The following ways might help you understand not to run away from the happiness you want:

  • Recognize patterns in your inner critical voice and self-destructive behavior. This will help you recognize when your inner criticism is triggered so you can act against its hurtful direction.
  • Find active ways to differentiate from negative influences in your past. Try to choose qualities you want to emulate and reject those you don’t.
  • Don’t take on a victim mentality.
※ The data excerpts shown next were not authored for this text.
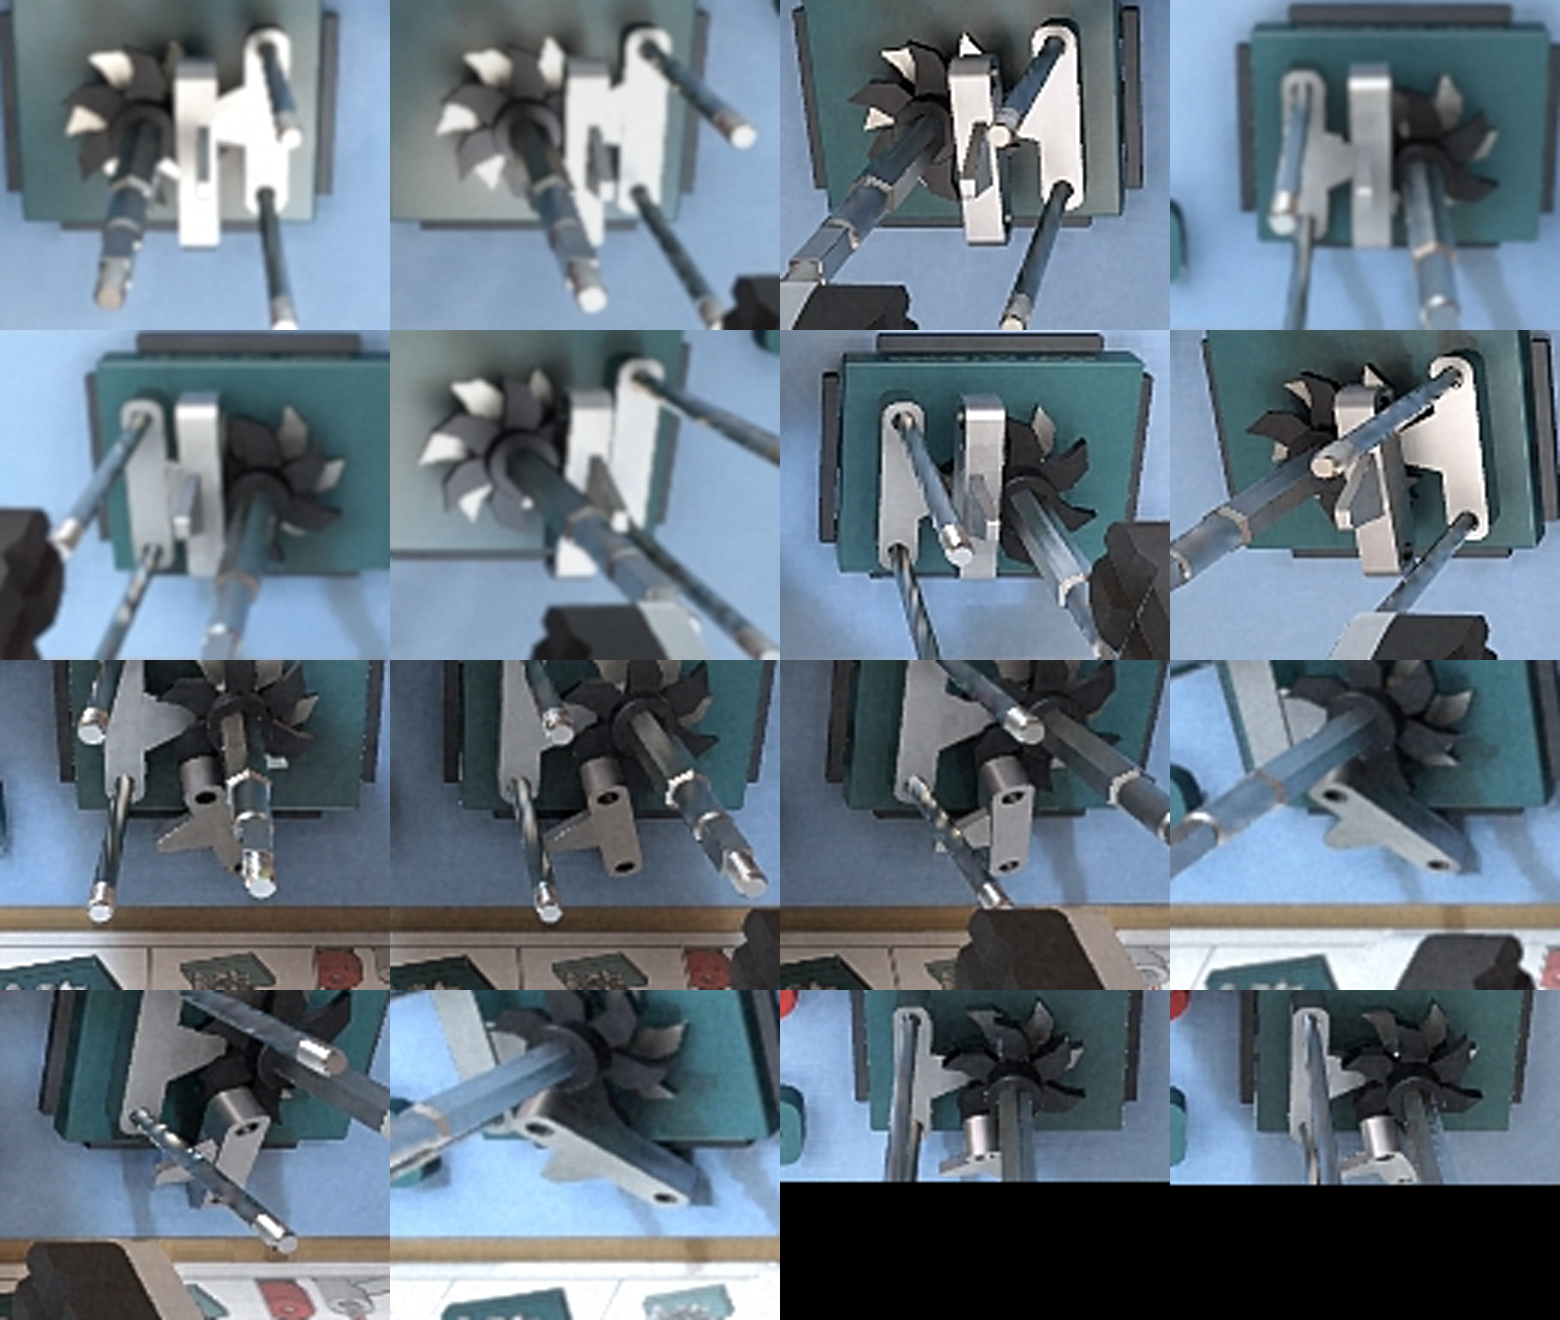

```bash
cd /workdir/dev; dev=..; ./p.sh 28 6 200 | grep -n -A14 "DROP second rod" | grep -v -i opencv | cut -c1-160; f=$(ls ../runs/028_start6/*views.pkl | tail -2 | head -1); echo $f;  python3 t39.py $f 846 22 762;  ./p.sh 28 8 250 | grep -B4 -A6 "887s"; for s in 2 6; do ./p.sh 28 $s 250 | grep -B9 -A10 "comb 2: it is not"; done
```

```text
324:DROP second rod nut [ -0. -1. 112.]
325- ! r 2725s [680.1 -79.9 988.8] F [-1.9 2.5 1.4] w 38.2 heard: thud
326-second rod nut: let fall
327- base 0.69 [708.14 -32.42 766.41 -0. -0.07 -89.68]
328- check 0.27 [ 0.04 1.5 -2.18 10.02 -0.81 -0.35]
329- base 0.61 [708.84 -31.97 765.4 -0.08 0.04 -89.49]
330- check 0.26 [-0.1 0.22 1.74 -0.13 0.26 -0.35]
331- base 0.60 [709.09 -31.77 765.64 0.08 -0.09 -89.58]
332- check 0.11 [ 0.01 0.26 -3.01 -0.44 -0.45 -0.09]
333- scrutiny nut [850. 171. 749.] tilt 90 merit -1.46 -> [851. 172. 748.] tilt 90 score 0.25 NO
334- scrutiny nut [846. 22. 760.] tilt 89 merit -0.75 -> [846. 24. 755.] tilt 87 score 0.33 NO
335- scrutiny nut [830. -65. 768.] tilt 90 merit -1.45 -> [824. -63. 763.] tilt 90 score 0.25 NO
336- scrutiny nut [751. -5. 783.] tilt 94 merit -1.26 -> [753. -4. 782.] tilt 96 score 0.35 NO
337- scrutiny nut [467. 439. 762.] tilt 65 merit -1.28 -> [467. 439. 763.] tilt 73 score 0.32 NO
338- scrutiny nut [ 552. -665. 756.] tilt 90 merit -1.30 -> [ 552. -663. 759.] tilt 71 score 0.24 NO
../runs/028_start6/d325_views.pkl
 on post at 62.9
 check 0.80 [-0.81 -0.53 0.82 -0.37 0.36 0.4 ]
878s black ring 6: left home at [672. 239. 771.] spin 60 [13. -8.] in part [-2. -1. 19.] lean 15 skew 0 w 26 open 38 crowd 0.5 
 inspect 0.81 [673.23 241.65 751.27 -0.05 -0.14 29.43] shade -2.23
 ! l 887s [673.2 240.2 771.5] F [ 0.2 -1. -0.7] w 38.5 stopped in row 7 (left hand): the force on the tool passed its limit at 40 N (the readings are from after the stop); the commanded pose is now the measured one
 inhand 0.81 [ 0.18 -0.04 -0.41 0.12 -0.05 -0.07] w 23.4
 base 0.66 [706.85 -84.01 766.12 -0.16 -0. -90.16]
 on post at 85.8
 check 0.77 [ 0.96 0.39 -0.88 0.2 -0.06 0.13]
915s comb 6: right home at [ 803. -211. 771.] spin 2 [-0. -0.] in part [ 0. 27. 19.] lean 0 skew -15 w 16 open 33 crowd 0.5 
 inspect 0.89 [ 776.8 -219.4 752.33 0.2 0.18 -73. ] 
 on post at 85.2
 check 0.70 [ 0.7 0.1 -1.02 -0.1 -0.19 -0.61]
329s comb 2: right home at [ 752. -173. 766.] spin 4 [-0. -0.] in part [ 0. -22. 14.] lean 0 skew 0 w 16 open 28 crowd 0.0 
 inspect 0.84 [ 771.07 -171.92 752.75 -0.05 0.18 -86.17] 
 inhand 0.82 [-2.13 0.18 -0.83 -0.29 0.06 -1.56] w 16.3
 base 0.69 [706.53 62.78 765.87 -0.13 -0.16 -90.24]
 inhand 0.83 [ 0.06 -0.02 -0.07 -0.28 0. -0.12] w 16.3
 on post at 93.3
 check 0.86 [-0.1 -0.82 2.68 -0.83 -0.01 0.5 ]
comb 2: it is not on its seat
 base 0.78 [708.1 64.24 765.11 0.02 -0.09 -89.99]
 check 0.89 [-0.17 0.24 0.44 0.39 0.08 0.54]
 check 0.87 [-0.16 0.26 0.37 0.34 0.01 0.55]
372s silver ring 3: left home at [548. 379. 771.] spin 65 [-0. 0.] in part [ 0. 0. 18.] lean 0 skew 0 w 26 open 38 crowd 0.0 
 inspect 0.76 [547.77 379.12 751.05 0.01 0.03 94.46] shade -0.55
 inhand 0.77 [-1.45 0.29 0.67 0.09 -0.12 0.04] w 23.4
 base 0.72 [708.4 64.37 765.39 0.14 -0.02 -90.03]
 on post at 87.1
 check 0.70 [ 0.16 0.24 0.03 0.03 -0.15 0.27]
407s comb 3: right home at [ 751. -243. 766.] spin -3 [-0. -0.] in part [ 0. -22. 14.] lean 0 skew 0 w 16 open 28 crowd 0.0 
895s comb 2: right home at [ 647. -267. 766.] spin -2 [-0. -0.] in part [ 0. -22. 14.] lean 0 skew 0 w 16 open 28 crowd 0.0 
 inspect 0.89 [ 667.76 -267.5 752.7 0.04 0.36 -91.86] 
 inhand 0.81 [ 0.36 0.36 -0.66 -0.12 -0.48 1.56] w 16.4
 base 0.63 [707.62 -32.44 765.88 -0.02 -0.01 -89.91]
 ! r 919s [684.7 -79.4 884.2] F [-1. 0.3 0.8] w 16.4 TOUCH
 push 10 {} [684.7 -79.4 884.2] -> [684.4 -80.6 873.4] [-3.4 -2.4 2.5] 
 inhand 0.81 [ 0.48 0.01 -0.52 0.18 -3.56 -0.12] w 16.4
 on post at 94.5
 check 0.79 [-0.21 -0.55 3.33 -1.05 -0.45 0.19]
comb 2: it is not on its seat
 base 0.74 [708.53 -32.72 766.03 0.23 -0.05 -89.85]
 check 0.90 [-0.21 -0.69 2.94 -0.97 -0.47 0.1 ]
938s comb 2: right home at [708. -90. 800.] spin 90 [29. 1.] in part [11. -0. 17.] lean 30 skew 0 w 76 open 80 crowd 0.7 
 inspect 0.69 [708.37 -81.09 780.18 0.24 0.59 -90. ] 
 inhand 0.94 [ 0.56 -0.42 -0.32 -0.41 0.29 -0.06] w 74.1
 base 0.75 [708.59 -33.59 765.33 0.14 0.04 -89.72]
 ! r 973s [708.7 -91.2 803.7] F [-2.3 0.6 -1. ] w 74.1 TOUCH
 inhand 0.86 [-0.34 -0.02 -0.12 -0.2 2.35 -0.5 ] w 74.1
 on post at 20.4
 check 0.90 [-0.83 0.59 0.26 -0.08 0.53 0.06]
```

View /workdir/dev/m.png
No one, not even your past, can control you. As an adult, you must learn to make your own choices.
  • Recognize that you have the strength, ability, and difficulties that will not prevent you from making yourself happy.

Each of these steps is a big challenge, but important for a meaningful personal life. Contrary to the inner critic who may say you are selfish, when you create personal value, you actually become more valuable to the world. Your happiness is important and natural for everyone. Remember, sharing the happiness we feel will be much easier to do if you have already made yourself happy!